The function itself has a lot of branching paths.

### Base cases

Its first two base cases happen when there's no more springs to consider. If we finish them while we are within a group of damaged springs, the result is `1` if there's only one group note left and it matches our current count. Alternatively, if we finish and we are outside of damaged springs, the result is `1` if there's no more notes left.

The third base case is if our current count is higher than the next noted one (or if we ran out of notes). In this case, it's not a valid one so we return `0`.

### Others based on next spring

If none of the base cases match, we move forward based on what the next spring is. For that, we have three options: an operational (`.`), a damaged (`#`) or an unknown (`?`) spring.

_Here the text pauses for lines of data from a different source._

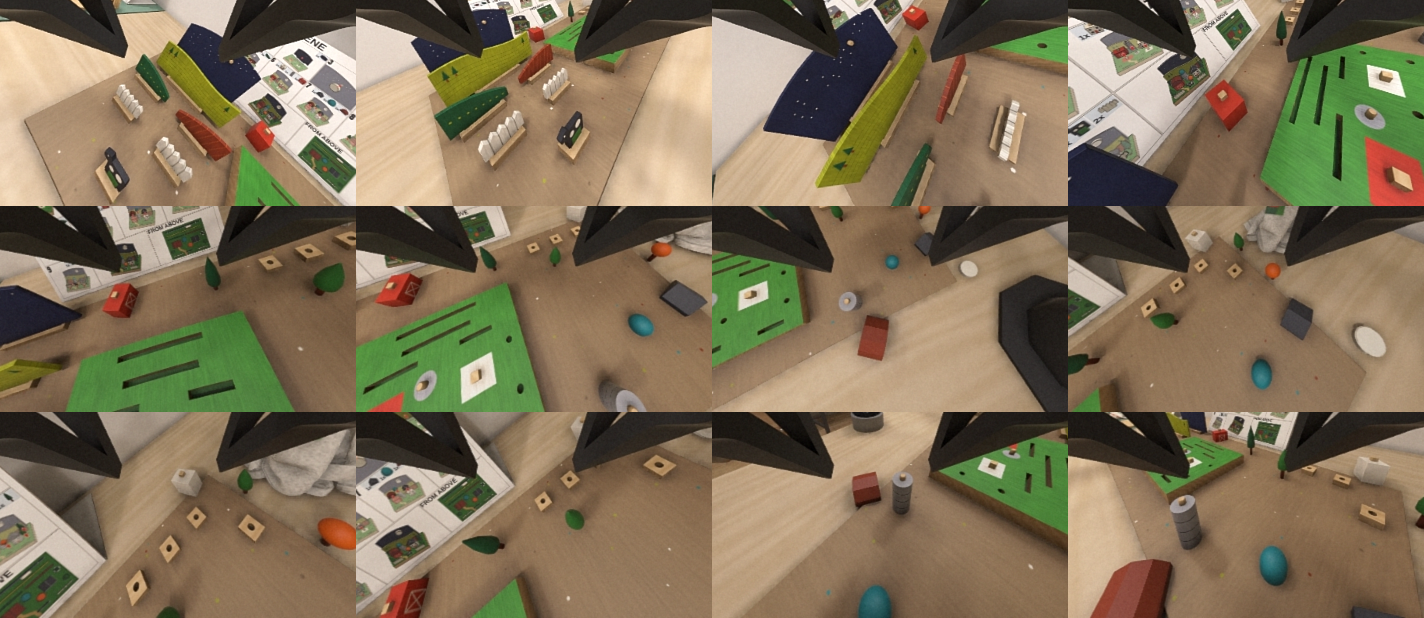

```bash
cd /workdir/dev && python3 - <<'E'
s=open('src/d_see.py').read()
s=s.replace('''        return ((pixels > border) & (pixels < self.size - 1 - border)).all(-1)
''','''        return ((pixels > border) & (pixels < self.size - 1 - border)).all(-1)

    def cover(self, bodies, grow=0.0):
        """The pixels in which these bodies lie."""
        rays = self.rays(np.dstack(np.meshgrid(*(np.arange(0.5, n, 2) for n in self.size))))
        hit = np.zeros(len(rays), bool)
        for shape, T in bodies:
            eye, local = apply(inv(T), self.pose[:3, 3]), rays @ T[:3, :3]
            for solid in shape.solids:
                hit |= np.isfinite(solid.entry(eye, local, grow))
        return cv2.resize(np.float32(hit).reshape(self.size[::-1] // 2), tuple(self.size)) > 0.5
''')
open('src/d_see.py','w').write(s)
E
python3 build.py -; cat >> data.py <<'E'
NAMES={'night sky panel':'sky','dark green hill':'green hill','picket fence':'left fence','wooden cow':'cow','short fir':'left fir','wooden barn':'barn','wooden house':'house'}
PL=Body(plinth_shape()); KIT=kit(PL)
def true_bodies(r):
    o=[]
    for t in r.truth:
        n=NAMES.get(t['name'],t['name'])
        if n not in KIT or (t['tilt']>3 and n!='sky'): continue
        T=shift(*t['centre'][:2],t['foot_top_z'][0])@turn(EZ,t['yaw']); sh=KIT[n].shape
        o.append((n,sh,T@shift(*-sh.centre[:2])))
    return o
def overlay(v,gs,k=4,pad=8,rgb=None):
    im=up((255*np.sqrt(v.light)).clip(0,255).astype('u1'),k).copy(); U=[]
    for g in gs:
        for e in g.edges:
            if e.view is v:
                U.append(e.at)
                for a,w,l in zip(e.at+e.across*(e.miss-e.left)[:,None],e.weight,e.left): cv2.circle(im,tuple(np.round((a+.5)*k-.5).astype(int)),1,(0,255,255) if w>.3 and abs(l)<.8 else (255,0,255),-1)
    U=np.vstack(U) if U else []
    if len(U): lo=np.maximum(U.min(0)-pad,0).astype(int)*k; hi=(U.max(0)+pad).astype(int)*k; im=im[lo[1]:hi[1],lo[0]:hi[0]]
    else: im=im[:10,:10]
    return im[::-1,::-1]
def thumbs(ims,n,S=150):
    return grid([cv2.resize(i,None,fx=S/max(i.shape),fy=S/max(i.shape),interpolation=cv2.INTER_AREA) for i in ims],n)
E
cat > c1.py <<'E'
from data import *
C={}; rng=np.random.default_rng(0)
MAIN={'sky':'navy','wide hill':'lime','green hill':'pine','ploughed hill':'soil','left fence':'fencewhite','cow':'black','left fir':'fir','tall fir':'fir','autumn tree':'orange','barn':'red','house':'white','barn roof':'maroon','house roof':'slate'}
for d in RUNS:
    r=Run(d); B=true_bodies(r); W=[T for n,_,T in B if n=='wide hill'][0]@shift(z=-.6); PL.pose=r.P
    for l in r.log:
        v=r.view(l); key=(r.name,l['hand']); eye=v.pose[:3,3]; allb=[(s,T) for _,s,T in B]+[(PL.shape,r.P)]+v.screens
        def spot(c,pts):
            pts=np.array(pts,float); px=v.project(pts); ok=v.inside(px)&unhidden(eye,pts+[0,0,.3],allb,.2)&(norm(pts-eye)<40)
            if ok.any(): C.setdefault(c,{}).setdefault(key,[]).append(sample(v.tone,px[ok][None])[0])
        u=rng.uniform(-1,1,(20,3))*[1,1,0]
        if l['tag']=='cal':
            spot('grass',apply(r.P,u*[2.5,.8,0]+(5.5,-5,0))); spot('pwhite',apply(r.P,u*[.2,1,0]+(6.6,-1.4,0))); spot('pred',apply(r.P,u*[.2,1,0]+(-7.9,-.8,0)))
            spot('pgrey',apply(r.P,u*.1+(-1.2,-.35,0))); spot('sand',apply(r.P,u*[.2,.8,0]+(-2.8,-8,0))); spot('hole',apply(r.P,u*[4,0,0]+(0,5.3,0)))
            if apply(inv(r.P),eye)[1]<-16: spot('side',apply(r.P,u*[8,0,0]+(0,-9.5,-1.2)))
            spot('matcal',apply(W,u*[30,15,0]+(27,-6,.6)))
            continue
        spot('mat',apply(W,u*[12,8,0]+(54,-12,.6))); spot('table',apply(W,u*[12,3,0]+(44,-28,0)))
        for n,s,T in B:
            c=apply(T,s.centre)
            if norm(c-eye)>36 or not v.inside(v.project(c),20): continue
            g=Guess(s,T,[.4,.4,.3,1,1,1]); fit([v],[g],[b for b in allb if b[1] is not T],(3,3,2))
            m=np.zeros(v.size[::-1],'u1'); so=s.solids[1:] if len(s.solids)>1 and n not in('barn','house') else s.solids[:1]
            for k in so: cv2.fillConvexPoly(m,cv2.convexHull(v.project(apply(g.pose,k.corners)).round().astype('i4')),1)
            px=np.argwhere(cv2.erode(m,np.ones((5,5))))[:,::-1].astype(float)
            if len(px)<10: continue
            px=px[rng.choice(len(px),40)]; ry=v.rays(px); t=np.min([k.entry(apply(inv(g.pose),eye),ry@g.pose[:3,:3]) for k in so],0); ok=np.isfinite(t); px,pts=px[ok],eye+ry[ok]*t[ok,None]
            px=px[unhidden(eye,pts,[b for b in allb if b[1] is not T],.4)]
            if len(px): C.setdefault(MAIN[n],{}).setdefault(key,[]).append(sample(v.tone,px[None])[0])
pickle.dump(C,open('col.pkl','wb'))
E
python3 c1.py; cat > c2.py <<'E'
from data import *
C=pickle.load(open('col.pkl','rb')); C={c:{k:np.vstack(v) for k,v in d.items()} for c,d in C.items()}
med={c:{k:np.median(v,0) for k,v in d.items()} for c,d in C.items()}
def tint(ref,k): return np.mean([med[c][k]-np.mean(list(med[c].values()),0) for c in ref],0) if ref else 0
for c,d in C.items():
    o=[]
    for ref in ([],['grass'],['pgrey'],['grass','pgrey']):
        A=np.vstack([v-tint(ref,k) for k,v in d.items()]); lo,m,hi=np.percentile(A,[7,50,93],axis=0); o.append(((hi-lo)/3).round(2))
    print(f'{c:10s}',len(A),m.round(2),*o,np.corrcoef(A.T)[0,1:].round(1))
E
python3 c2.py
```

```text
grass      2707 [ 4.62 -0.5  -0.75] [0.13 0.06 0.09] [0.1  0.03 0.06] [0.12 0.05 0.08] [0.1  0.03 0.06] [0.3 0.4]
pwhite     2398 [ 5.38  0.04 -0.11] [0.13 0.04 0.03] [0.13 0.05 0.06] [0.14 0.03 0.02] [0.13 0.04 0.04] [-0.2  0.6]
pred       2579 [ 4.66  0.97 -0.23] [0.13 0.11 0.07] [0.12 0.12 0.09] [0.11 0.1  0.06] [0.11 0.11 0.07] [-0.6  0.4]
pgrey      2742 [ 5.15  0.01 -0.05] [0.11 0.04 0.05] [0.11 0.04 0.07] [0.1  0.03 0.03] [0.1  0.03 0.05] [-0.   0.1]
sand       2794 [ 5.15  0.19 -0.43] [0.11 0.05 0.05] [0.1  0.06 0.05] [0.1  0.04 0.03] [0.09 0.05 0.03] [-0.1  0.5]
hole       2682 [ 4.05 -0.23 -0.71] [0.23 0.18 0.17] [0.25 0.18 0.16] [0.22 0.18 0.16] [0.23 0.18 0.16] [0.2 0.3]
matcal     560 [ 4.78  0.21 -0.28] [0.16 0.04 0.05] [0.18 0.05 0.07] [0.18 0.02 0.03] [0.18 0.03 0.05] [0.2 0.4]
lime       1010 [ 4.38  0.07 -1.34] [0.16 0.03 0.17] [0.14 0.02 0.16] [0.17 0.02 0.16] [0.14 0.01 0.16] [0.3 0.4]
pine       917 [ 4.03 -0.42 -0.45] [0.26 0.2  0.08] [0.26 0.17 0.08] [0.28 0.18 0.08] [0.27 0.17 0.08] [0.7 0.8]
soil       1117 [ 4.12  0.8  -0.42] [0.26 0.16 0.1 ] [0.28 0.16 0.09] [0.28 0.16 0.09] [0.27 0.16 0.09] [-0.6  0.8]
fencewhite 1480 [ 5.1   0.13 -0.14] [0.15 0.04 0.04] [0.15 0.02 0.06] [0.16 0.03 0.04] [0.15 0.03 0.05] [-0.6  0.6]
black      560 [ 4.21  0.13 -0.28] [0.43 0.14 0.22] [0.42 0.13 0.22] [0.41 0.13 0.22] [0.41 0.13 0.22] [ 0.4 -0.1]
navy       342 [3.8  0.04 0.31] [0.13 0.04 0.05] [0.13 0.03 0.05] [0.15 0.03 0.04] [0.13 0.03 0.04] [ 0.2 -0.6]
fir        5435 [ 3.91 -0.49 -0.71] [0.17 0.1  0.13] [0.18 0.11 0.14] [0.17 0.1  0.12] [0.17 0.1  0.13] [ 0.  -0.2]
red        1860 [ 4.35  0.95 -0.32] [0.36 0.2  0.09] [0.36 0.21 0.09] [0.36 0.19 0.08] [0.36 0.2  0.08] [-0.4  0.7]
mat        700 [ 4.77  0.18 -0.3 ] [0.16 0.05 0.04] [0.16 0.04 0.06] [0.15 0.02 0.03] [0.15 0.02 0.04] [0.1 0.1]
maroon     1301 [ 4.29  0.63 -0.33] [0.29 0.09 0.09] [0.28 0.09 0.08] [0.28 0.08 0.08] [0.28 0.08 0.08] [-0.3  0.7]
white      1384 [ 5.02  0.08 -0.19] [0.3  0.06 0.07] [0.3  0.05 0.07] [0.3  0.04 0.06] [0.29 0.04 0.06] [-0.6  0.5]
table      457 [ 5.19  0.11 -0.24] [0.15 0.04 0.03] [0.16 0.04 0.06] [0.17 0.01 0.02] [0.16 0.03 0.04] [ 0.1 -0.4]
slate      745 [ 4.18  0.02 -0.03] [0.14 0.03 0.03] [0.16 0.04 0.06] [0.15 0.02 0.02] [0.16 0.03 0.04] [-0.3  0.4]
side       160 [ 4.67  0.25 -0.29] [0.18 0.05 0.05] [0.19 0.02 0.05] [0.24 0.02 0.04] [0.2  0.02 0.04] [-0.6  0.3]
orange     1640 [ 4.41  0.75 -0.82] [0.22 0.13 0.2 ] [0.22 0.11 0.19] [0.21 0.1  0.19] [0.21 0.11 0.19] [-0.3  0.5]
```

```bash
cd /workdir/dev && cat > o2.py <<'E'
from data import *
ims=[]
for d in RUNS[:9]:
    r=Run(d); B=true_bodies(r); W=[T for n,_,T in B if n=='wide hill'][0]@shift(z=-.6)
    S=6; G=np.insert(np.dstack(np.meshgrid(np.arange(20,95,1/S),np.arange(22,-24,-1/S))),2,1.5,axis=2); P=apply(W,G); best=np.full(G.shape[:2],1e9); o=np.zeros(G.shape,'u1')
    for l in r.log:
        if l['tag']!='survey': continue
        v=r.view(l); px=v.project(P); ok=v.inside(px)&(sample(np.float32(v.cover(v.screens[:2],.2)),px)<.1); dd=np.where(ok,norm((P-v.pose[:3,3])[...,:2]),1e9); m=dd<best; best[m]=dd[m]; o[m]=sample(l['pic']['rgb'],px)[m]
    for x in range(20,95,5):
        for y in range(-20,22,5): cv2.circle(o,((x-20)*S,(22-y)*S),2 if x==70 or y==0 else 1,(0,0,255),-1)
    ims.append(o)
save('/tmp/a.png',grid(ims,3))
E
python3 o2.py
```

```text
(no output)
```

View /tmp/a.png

operational: If we are in the middle of a count (meaning at least the previous was damaged and our `count` is over 0), we check if the count matches the first note. If it doesn't, we return 0 since that cannot be a valid arraignment. If it does, we move forward with that note removed. If we weren't in the middle of a count, we continue with the rest of the springs.

damaged: This means we are either starting a new count or are in the middle of a count. Regardless, we drop the first spring and increment our count with 1.

unknown: This one has the most complex cases.

Our first case is when we no longer have notes or the current count matches the first group. If this happens, we continue with the rest of the springs and drop the first note. Effectively this means the spring is treated as `.`.

The next case is when we are in the middle of a count. This treats the spring as `#`.

The last case is when we are a potential start of a count. In this, spring could be either `.` or `#`. For this, we count both options.

Finally, I have a case of invalid spring. Technically this is not required in Python but because I learned my pattern matching originally with Rust where you need to exhaust all options with pattern matching branches, I have a habit of doing it with Python as well. I think it's a good option because if I make a mistake and forget one branch, I get an error.

``````from functools import cache

@cache
def how_many_valid_arraignments(springs, notes, count=0):
# All springs accounted for
if not springs and count > 0: # Last spring was damaged
if len(notes) == 1 and count == notes[0]:
return 1
else:
return 0
if not springs and count == 0: # Last spring was operational
if len(notes) == 0:
return 1
else:
return 0

# We saw more damaged springs in a row than there
# should be according to the notes so it is not valid
if count > 0 and (not notes or count > notes[0]):
return 0

# So far everything's good but we have more springs to see
first, rest = springs[0], springs[1:]
match first:
case Spring.OPERATIONAL:
if count > 0: # We finished a run of damaged springs
if count != notes[0]:
return 0
else: # Last spring was also operational
notes = notes[1:]
return how_many_valid_arraignments(rest, notes, 0)
case Spring.DAMAGED:
# Increase damage count
return how_many_valid_arraignments(rest, notes, count + 1)
case Spring.UNKNOWN:
if not notes or count == notes[0]: # We finished a run of damaged springs
return how_many_valid_arraignments(rest, notes[1:], 0)
else:
if count > 0:
# We are in the middle of a run of damaged springs
return how_many_valid_arraignments(rest, notes, count + 1)
else:
# This unknown could be a . or # so let's count both options
return (how_many_valid_arraignments(rest, notes, count + 1) +
how_many_valid_arraignments(rest, notes, count))
case _:
raise ValueError(f'{first} is an invalid spring')
``````

For the second part, we need to modify the input.

Springs are repeated 5 times with `?` in between each set. Notes are repeated five times.

The calculations then are the same, this time using our much faster solution.

``````from itertools import product

part_2 = 0
for springs, notes in hot_springs:
springs = '?'.join([springs] * 5)
notes = notes * 5
part_2 += how_many_valid_arraignments(springs, notes)

print(f'Solution: {part_2}')
assert part_2 == 25470469710341
``````

Solution: 25470469710341

## Two stars

Today was quite a challenge. If I didn't write these explanations, I would have maybe gotten a right result but with a way worse understanding of why it works the way it does.